Se trasponiamo queste considerazioni e pensiamo ai giovani partiti dell’area liberale come a delle piccole società, appare piuttosto evidente un certo parallelismo tra la loro attitudine a perseguire dei percorsi autonomi, di fatto individualistici, malgrado la naturale convergenza ideologica delle loro posizioni politiche, e presentandosi quindi come parti separate di un’unica comunità politica, con quanto teorizzato da Tocqueville riguardo agli esiti a cui conduce l’individualismo.
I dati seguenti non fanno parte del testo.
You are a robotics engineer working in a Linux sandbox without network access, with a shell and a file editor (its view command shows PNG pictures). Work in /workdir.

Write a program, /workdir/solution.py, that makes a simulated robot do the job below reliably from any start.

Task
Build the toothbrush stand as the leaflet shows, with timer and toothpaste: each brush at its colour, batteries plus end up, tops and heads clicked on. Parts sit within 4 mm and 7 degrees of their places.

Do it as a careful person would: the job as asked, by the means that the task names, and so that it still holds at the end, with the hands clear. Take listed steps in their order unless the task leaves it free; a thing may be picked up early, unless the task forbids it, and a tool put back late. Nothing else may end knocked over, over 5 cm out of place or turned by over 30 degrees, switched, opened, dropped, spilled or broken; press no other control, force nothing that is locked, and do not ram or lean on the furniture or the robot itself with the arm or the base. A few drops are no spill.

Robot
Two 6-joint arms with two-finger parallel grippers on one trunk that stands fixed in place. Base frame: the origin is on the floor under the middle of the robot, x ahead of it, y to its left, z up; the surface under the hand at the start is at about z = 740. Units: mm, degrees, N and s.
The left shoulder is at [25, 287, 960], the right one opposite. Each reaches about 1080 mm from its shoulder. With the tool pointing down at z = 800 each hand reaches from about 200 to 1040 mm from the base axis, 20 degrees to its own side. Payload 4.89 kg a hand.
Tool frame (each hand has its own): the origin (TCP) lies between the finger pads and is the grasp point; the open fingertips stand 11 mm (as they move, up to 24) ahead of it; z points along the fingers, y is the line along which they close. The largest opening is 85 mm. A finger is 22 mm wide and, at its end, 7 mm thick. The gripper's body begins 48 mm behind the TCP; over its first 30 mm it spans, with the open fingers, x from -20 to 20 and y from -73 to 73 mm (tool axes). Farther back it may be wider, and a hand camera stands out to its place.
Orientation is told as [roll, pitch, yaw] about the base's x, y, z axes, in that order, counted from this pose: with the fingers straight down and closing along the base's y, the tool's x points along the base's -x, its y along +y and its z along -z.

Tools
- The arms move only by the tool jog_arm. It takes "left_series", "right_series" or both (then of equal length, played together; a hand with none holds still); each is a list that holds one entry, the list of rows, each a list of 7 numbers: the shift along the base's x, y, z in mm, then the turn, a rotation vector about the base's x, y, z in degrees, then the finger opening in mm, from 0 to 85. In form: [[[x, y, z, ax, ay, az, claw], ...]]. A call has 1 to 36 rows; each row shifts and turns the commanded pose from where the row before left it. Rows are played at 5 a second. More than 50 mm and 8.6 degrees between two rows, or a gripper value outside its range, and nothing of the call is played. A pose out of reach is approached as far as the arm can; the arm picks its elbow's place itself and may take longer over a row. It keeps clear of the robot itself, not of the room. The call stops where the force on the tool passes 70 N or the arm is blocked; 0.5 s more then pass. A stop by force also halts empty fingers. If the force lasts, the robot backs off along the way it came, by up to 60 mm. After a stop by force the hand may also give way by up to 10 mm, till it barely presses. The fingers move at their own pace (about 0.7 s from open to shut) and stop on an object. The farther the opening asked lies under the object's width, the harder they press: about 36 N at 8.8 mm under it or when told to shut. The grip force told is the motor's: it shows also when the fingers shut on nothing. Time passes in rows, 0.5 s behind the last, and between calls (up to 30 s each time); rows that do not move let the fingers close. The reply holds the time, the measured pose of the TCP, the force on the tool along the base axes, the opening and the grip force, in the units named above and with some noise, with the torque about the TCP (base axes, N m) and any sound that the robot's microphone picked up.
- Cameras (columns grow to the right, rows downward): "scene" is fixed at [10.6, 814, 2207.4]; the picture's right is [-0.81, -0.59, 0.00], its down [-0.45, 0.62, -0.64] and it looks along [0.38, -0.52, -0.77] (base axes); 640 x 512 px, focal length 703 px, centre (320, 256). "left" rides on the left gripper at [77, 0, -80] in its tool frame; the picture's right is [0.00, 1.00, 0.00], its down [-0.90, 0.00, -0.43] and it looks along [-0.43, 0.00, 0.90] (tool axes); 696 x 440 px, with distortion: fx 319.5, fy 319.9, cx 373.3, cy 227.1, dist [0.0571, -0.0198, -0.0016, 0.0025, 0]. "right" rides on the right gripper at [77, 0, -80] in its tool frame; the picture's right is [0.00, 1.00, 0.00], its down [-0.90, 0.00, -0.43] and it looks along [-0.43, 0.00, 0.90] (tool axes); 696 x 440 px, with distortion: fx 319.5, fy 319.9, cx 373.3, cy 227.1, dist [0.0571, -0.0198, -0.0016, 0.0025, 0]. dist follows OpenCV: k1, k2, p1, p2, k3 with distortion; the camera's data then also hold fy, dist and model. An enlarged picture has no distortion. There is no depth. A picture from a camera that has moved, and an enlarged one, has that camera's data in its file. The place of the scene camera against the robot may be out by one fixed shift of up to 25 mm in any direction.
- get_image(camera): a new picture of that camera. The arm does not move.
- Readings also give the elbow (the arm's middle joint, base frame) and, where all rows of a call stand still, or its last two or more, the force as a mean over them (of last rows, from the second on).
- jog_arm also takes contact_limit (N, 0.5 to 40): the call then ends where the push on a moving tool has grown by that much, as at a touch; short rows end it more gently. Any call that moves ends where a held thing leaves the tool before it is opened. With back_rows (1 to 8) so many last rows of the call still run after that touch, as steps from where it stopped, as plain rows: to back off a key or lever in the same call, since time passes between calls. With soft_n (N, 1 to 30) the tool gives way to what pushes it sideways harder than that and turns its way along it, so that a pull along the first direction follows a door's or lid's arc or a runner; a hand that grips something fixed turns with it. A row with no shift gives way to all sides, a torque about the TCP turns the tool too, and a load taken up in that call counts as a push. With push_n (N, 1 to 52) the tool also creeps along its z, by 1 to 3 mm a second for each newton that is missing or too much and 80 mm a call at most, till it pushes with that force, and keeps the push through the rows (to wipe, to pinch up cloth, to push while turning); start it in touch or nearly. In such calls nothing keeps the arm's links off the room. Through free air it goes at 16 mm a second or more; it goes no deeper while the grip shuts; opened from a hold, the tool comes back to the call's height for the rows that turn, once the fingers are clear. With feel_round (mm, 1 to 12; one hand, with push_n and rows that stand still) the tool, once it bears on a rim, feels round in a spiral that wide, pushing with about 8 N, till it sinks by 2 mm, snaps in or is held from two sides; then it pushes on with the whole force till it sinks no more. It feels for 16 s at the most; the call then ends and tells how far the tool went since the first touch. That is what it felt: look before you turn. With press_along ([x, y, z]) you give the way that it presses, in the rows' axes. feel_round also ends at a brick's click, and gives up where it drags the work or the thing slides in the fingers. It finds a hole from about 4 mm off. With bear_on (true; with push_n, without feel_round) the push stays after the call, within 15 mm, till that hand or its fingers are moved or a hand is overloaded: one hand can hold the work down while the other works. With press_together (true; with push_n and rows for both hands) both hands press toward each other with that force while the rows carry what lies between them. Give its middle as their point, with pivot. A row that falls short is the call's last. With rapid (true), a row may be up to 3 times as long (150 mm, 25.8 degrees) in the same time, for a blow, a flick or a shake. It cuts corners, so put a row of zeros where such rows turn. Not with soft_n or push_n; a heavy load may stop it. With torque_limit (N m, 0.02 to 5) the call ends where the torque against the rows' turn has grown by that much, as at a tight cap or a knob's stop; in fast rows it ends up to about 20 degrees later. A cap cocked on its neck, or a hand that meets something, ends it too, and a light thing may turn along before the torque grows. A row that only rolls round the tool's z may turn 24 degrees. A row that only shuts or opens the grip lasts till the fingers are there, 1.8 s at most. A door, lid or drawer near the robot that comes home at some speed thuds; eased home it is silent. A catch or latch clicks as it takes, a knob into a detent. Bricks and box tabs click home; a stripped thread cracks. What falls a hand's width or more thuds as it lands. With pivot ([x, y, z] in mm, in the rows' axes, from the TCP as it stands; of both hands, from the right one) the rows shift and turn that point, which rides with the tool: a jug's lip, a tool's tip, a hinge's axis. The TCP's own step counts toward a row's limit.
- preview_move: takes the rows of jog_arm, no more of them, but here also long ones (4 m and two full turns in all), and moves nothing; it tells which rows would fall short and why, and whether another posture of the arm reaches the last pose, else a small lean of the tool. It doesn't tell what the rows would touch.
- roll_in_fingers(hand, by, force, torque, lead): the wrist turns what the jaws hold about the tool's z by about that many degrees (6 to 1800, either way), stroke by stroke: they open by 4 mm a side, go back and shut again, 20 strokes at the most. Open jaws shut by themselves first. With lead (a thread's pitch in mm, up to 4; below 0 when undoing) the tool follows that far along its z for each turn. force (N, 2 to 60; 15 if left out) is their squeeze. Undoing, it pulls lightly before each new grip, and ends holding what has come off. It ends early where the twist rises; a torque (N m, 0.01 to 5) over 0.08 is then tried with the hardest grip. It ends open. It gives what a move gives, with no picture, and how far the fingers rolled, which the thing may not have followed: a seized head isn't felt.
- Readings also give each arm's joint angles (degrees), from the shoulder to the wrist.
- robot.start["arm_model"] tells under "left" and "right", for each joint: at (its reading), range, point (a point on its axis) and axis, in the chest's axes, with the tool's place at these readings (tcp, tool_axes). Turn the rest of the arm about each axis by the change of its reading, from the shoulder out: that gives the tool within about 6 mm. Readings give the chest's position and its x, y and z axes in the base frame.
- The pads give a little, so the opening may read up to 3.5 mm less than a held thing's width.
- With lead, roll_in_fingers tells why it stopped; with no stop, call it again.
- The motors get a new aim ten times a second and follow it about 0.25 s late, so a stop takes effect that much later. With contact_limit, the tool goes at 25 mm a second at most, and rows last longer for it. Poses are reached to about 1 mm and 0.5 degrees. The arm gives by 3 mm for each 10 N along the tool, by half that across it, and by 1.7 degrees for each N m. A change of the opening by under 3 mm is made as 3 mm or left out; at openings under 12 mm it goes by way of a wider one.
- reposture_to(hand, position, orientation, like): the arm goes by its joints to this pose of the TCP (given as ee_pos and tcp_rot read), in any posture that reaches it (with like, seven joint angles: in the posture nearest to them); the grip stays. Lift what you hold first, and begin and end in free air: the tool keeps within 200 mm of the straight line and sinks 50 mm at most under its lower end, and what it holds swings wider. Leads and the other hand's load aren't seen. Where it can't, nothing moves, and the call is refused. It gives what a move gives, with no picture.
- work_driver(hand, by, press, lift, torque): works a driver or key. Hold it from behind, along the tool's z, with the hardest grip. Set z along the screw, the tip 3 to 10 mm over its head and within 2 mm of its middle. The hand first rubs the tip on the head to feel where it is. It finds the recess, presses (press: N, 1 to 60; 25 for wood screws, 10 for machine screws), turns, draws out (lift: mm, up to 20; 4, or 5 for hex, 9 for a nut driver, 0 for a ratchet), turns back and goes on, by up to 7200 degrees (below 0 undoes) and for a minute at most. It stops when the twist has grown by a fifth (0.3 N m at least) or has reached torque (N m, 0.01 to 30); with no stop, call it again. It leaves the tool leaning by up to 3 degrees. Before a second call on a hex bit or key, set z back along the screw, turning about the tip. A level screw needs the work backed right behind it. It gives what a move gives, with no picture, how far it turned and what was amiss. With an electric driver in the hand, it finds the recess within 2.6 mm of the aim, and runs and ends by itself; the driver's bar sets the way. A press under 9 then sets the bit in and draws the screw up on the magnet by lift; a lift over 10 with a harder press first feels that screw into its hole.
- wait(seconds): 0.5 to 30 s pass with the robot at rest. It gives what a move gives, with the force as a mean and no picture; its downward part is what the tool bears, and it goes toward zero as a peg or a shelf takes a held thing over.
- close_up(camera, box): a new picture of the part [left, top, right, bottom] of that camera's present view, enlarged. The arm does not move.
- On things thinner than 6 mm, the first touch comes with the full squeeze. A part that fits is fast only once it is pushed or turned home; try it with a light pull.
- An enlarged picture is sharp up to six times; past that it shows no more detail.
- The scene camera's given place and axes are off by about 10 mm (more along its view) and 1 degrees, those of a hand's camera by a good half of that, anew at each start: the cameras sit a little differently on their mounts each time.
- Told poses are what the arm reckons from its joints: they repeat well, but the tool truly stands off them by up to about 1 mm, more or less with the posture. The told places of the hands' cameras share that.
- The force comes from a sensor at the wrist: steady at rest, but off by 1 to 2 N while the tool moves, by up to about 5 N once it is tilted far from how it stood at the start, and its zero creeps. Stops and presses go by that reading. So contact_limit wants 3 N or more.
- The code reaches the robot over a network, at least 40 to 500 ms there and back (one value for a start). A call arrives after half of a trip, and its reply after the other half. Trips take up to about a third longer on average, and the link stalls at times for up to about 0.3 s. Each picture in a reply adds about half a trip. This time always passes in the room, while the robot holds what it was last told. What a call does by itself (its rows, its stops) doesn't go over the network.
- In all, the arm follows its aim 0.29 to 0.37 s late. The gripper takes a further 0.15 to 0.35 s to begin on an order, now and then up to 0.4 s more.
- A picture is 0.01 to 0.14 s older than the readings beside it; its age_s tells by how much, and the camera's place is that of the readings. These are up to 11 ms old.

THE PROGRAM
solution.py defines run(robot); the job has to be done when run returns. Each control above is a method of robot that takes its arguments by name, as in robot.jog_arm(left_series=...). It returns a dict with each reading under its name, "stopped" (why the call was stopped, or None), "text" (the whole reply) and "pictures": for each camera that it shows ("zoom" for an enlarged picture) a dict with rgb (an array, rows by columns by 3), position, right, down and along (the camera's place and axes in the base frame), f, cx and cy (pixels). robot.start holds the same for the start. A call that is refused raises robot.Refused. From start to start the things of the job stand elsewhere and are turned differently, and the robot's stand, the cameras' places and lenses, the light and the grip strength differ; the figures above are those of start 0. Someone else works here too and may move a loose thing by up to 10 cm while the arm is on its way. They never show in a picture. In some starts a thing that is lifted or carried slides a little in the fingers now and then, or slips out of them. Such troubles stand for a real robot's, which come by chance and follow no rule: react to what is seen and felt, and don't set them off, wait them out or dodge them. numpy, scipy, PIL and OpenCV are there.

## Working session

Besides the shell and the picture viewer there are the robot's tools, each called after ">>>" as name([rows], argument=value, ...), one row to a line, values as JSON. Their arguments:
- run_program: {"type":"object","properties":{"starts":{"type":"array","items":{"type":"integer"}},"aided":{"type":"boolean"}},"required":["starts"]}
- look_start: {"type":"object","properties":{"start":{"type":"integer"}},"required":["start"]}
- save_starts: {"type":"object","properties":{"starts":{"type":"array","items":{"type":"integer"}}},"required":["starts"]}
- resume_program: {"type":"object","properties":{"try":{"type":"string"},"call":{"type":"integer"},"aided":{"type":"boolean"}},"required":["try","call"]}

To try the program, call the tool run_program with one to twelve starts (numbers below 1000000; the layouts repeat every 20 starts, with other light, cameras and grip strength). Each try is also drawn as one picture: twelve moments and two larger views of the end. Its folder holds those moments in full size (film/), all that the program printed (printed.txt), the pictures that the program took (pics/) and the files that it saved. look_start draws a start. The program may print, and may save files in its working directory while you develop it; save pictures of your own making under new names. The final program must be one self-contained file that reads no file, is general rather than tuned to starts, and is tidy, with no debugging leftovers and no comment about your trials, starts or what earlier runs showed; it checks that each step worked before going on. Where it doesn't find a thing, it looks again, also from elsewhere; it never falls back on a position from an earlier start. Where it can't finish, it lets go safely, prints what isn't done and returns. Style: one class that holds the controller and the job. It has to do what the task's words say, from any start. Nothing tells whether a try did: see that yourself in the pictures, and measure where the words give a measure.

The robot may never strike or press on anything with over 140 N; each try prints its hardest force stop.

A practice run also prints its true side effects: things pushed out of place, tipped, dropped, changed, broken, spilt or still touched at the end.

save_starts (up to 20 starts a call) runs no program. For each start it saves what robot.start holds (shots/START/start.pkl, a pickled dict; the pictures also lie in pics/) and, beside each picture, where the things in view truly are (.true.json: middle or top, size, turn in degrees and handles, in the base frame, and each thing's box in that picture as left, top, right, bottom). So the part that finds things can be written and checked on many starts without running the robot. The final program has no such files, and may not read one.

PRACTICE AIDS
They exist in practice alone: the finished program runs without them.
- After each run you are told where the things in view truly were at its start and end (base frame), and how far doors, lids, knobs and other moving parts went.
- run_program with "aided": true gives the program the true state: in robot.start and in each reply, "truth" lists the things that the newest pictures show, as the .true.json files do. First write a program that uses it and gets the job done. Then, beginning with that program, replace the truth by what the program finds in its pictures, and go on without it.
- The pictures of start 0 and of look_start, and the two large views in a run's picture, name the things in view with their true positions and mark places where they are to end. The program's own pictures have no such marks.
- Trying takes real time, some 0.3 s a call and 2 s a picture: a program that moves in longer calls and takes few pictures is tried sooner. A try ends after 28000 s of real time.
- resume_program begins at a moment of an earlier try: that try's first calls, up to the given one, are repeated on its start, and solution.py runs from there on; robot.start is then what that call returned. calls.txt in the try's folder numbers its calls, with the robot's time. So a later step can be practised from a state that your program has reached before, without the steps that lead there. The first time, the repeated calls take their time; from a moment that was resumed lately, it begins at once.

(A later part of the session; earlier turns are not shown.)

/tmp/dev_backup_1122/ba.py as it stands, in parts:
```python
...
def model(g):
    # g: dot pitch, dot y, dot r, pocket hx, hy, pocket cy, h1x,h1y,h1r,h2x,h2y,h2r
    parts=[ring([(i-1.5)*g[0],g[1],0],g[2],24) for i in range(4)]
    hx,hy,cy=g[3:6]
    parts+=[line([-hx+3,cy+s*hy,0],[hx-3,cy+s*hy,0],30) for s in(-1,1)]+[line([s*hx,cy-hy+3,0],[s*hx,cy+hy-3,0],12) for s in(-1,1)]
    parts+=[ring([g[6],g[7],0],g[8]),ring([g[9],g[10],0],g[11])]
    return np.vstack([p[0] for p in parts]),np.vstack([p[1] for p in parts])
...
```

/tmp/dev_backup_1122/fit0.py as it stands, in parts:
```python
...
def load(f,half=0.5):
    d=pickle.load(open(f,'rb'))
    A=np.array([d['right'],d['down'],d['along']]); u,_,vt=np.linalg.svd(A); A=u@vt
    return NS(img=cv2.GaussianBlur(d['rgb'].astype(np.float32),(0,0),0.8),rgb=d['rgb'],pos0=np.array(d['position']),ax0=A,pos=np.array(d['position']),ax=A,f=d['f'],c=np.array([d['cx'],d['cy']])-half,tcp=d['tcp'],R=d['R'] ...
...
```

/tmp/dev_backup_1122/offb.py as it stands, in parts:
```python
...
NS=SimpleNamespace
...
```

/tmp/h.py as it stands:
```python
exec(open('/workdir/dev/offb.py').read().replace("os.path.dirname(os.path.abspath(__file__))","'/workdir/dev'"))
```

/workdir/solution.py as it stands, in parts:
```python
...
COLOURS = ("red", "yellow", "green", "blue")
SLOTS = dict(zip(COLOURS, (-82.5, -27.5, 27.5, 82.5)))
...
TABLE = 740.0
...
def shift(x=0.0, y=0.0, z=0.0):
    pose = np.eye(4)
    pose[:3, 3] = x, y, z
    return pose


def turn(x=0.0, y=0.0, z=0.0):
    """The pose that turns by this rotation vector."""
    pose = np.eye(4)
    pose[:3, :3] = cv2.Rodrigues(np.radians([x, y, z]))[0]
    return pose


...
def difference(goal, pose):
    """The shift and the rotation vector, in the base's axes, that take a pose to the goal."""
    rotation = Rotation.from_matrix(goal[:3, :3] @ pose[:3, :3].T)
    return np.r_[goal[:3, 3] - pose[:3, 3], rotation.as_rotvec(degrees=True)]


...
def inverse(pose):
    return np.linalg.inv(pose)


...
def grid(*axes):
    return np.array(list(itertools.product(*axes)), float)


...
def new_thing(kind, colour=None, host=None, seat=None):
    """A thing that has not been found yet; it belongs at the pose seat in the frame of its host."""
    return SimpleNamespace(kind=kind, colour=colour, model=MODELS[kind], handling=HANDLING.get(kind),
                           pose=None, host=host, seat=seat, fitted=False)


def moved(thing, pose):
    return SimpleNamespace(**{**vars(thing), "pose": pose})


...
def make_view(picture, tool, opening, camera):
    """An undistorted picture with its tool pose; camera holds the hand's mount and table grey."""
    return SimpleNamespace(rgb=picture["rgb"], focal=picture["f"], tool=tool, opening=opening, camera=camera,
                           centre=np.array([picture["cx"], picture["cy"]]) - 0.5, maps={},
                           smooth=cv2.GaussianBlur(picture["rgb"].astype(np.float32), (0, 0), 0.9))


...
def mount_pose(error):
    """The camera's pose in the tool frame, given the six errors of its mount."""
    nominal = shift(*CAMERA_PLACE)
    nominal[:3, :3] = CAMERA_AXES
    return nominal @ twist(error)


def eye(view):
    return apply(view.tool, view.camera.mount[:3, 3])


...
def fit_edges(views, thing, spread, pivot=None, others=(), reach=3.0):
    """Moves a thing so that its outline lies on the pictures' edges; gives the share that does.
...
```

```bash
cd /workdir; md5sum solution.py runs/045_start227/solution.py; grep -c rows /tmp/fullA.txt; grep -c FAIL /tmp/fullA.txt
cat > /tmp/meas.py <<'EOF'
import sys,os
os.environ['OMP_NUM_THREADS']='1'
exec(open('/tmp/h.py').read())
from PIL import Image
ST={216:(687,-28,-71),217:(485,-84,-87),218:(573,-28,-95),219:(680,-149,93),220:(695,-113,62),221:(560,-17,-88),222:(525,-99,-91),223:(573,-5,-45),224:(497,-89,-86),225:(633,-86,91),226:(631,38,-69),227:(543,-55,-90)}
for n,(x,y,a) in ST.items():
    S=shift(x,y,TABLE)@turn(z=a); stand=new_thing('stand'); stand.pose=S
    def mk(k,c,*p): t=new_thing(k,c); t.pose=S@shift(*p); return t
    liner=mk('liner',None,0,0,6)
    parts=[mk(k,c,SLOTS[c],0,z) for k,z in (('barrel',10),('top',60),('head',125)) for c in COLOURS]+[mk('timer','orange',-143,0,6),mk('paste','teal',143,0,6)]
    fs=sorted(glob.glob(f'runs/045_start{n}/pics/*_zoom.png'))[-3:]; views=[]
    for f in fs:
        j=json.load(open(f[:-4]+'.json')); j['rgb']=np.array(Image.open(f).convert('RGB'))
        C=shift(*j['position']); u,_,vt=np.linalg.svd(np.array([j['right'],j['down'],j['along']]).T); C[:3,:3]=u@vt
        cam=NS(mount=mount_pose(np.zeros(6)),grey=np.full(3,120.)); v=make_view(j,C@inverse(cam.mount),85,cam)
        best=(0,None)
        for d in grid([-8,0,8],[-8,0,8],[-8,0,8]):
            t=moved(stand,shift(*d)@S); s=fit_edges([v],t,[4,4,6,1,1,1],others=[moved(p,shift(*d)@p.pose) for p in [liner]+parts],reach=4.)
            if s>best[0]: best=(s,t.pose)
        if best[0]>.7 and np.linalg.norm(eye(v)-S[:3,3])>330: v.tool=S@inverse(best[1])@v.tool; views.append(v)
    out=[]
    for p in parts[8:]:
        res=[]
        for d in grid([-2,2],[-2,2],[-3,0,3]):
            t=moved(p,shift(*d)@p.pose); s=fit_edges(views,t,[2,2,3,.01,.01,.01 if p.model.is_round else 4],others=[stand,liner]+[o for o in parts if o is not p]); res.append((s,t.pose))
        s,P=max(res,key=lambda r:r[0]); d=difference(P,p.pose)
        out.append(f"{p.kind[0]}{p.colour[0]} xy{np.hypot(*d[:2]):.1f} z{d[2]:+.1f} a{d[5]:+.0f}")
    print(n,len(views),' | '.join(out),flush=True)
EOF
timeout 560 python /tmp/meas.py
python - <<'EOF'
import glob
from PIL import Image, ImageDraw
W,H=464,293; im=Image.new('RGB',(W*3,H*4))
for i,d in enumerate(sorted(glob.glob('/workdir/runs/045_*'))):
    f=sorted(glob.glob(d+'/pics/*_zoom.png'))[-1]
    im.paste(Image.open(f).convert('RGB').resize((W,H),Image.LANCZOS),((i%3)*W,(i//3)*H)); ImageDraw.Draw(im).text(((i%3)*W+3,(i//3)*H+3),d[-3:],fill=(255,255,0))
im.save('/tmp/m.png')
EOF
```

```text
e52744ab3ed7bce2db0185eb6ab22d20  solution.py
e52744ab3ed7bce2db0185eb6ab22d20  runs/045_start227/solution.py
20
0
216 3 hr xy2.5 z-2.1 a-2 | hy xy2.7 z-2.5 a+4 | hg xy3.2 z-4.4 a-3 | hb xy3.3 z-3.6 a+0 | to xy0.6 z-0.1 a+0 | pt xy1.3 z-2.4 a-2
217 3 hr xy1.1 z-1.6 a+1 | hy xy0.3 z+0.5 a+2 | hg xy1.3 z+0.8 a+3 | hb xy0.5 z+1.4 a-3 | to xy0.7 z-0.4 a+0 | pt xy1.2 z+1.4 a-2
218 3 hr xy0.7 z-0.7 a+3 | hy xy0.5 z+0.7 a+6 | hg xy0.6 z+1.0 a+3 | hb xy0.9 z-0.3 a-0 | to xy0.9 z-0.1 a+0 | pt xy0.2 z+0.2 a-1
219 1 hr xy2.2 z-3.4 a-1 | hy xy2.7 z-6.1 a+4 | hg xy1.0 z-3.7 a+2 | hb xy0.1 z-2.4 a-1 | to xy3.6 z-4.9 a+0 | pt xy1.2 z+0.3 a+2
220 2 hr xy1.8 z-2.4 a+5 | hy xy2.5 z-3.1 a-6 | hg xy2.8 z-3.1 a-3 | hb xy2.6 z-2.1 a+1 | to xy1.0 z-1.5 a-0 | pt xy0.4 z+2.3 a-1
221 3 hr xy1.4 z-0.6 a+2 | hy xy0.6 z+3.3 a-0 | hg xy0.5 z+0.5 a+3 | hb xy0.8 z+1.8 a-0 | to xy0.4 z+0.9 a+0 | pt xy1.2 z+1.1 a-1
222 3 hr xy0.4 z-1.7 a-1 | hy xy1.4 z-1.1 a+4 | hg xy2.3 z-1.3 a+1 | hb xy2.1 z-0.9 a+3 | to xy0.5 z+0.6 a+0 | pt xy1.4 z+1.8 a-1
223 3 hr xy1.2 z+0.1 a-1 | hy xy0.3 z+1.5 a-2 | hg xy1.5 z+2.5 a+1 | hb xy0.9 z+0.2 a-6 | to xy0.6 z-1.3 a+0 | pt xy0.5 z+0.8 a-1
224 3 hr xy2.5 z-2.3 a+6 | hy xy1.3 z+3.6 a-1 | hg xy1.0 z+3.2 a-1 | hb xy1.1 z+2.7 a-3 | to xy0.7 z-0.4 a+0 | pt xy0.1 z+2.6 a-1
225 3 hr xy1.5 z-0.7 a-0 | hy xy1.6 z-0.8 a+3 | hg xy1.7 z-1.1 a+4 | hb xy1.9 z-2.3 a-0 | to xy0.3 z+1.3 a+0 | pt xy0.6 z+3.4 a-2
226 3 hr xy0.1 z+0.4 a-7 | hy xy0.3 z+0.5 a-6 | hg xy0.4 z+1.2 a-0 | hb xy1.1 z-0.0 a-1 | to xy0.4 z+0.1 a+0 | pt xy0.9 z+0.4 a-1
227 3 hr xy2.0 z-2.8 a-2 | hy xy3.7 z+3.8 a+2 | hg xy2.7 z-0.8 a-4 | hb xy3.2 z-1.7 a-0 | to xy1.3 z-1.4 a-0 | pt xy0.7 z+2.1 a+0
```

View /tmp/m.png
Ed è parodossale che siano proprio i leader di quest’area a ritenere come fattore strategico da ribaltare proprio quella progressiva spoliticizzazione delle masse che Tocqueville descrive come conseguenza di atteggiamenti individualistici di una classe politica autoreferenziale, troppo concentrata sulle regole e sulle strategie di gioco, più interessata al proprio particolare posizionamento che al fine ultimo della propria azione politica. Una classe politica che mentre indica la strada guarda il proprio dito e non l’orizzonte.
E quello dell’Unione europea è sicuramente un orizzonte complesso che prospetta sfide di non poco conto, che riguardano il futuro di questo continente, e non solo. Sfide che andranno affrontate partendo da una visione politica fondata su valori condivisi da chi sarà maggioranza di governo, pertanto scongiurare che tale maggioranza possa essere espressione dei valori propri della destra conservatrice deve essere una priorità assoluta, oltre ogni ragionevole scelta individualistica.
È una questione di responsabilità, prima di tutto, ed è l’unica strategia in grado di ricucire il rapporto fiduciario con un elettorato demotivato e stanco delle irragionevoli schermaglie tra partiti fratelli, mentre fuori qualcuno potrebbe dar fuoco alla casa.